La priorité est de former les formateurs. Naturellement, lorsque nous parlons de formation de formateurs, nous ne pouvons pas penser uniquement à la préparation académique-spécialisée., mais d'une formation de coeur, sagesse et expérience qui font du formateur l'image de ce "guérisseur blessé" capable de former et de guérir les autres parce qu'il est conscient de ses propres blessures remises à Dieu et à l'Église. Dans cette prestation je vois beaucoup d'action du Saint-Esprit en tant que maître intérieur et premier éducateur de tout formateur qui se respecte.. La tentation de chercher des recteurs et des professeurs de formation sans défaut et sans péché risque de conduire au fanatisme., tout comme se contenter du premier arrivé simplement parce qu'il semble « si bon » et donc inoffensif est tout aussi désastreux.

Le deuxième nœud à dénouer c'est celui de l'accompagnement permanent du prêtre, ainsi que les religieux. L'idée qu'un jeune ne peut pas encore tenir debout, après l'ordination sacerdotale, il est livré à lui-même et doit se gérer comme bon lui semble uniquement parce qu'il a complété le processus de formation initiale et théologique. Une manière de comprendre le ministère du prêtre, clé en main, où l'on devient alors l'arbitre et le juge de sa propre vie et de son ministère sans aucun contrôle. Et cela devient pratiquement impossible à gérer si l’on n’a pas été formé auparavant mais déformé, et c'est encore plus improbable dans le cadre d'une vie ministérielle qui apportera des défis inévitables et des épreuves fatigantes qu'il est impossible d'affronter et de surmonter. (pas vingt!) avec uniquement une formation au séminaire ou celle reçue dans la maison religieuse de son propre ordre ou congrégation.

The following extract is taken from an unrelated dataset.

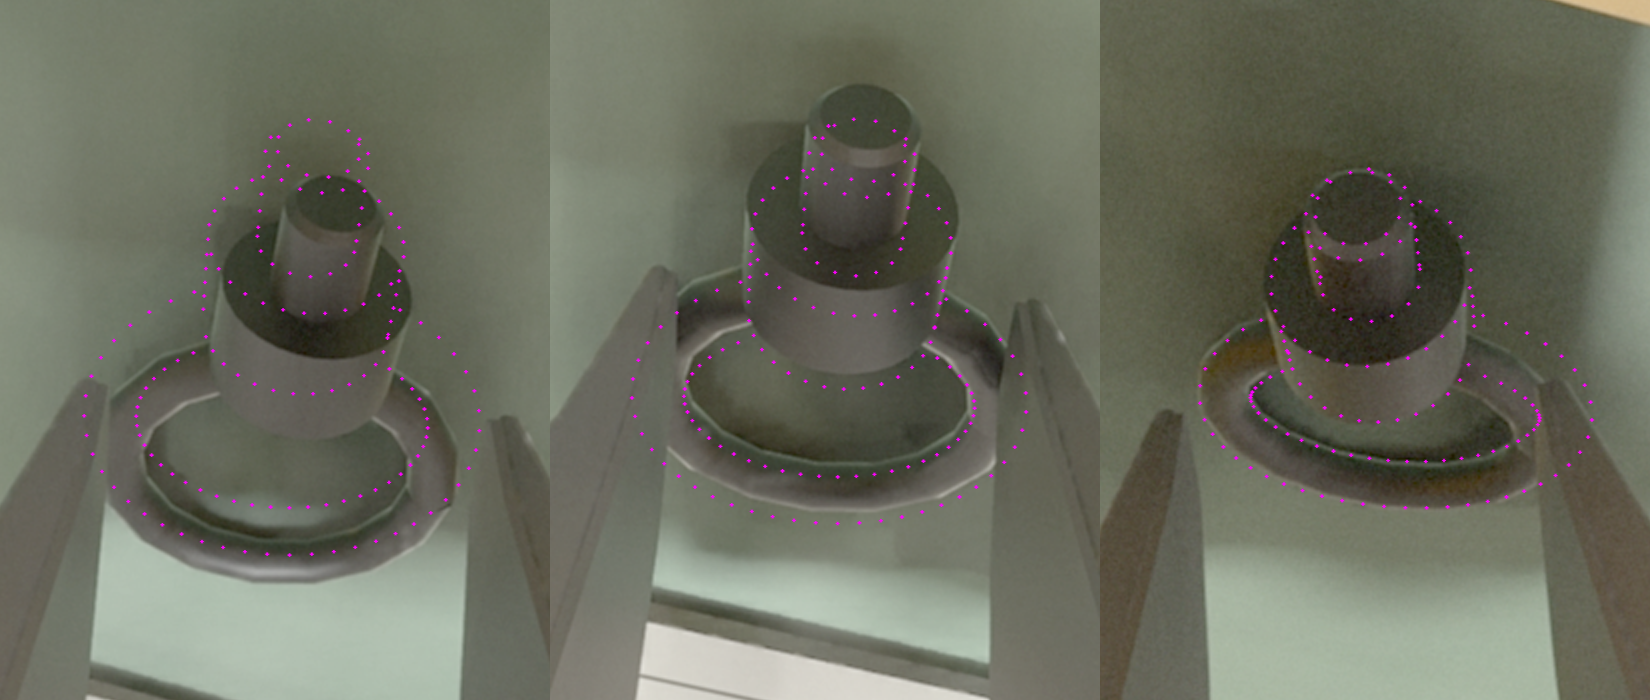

Le prêtre ne peut et ne doit pas être laissé seul par votre évêque ou supérieur hiérarchique, c'est le premier devoir de paternité responsable encore négligé dans l'Église qui naît de ce geste de mettre les mains dans celles de l'évêque: «Je promets à moi et à mes successeurs respect et obéissance?». Cette promesse ne constitue pas un acte entre vassal et souverain. L'obéissance ne peut être filiale et respectueuse que lorsque la paternité devient bienveillante et constante., sinon on passe de«je m'en soucie!» (je suis intéressé), Al «Je ne me soucie pas!» (tu es un problème pour moi). Soyons honnêtes, combien de prêtres ne regardent plus leur évêque en face parce qu'ils se sentent abandonnés ou trahis? Ou que dire de certains évêques qui ne voient dans leurs prêtres qu'un problème à neutraliser au plus vite? Quelle gêne tangible peut-on éprouver lors de certaines messes chrismales du Jeudi Saint. On retrouve aussi la même chose dans la vie religieuse avec la circonstance aggravante que la vie religieuse insiste davantage sur une dynamique fraternelle et d'entraide., risque de détruire le caractère charismatique de la forme de vie assumée avec la profession religieuse.

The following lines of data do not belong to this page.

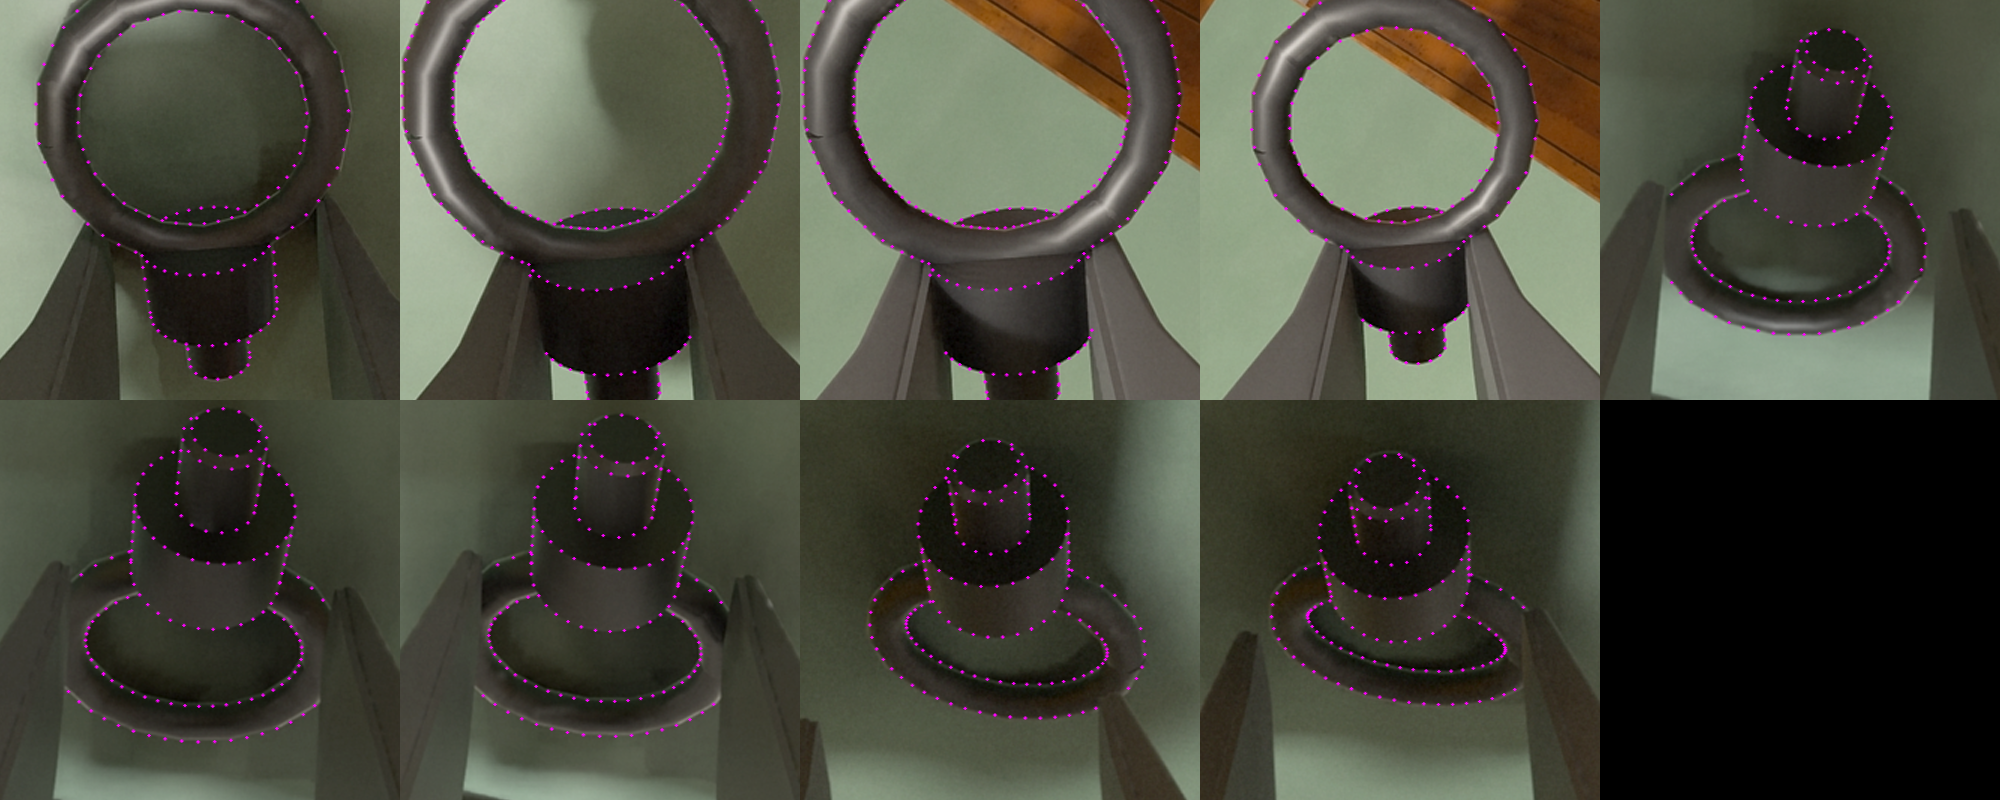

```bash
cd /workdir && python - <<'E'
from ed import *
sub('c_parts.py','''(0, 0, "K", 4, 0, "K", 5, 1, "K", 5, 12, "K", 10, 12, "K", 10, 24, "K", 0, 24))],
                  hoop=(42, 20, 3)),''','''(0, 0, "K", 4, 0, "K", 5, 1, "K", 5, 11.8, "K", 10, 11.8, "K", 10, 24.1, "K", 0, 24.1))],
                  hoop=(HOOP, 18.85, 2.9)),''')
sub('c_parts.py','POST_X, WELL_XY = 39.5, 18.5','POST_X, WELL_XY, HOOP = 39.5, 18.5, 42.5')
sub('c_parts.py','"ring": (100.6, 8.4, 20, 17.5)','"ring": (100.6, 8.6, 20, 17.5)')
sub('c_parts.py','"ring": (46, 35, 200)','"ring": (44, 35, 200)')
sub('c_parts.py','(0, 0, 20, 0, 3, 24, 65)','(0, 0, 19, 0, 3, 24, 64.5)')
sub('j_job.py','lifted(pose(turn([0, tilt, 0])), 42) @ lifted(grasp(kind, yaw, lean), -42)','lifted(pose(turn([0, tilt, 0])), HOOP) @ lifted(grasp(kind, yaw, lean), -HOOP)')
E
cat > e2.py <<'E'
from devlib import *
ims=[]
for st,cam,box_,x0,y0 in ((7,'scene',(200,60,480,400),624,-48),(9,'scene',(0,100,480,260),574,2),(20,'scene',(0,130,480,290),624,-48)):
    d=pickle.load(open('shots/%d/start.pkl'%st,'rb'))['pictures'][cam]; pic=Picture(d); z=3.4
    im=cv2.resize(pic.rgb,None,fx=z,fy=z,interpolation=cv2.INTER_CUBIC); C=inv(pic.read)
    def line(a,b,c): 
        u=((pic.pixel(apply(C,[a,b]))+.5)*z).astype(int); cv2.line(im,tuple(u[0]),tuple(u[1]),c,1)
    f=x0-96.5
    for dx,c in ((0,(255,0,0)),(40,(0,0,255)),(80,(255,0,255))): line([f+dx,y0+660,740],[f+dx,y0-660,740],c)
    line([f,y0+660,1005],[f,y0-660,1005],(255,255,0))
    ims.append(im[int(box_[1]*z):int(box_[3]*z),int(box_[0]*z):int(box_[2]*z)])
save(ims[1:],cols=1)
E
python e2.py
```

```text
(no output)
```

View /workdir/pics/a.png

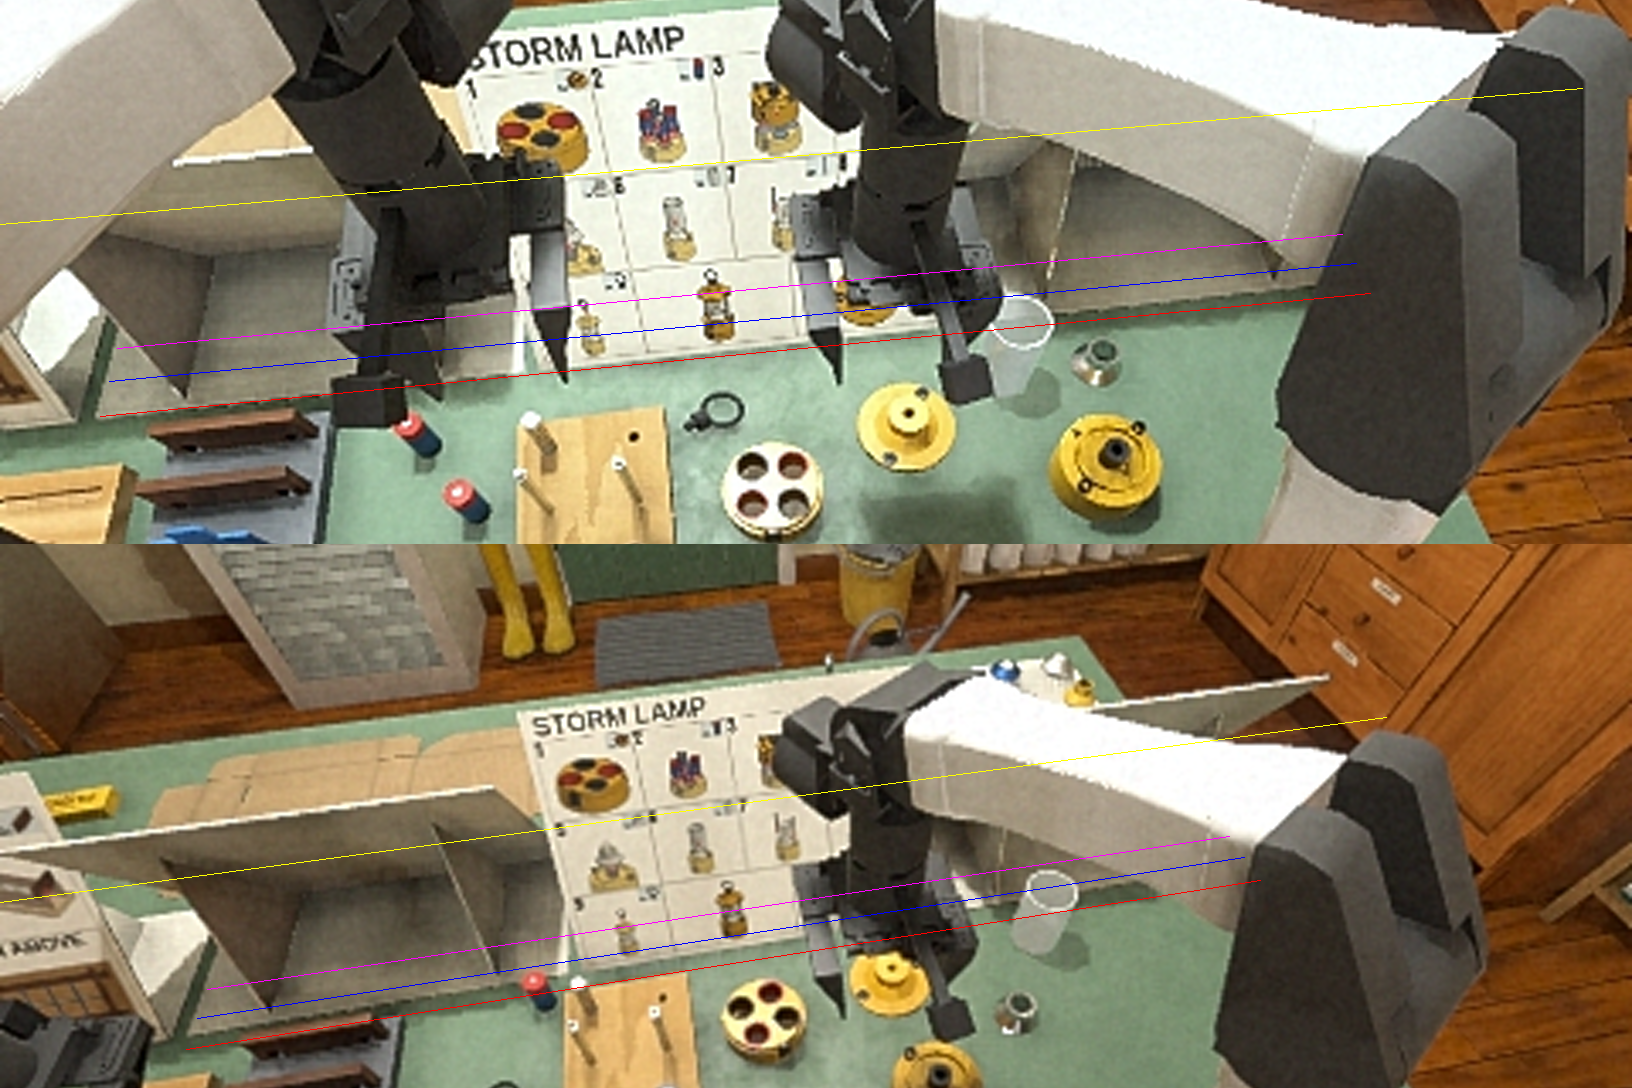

Ce sont les conditions qui génèrent les abandons les plus fréquents du ministère sacerdotal ou demandes de quitter les ordres religieux. Ceux qui partent sont toujours fautifs? Personnellement, je ne pense pas, mais ce sont toujours des victimes. Il y aurait beaucoup à dire à ce sujet mais je pense que le plus sage dans ces cas-là est de constater que ces épilogues représentent le signe le plus évident d'un mécanisme défaillant qui doit être réparé au plus vite.. Et une telle responsabilité incombe à tout le monde, personne n'est exclu.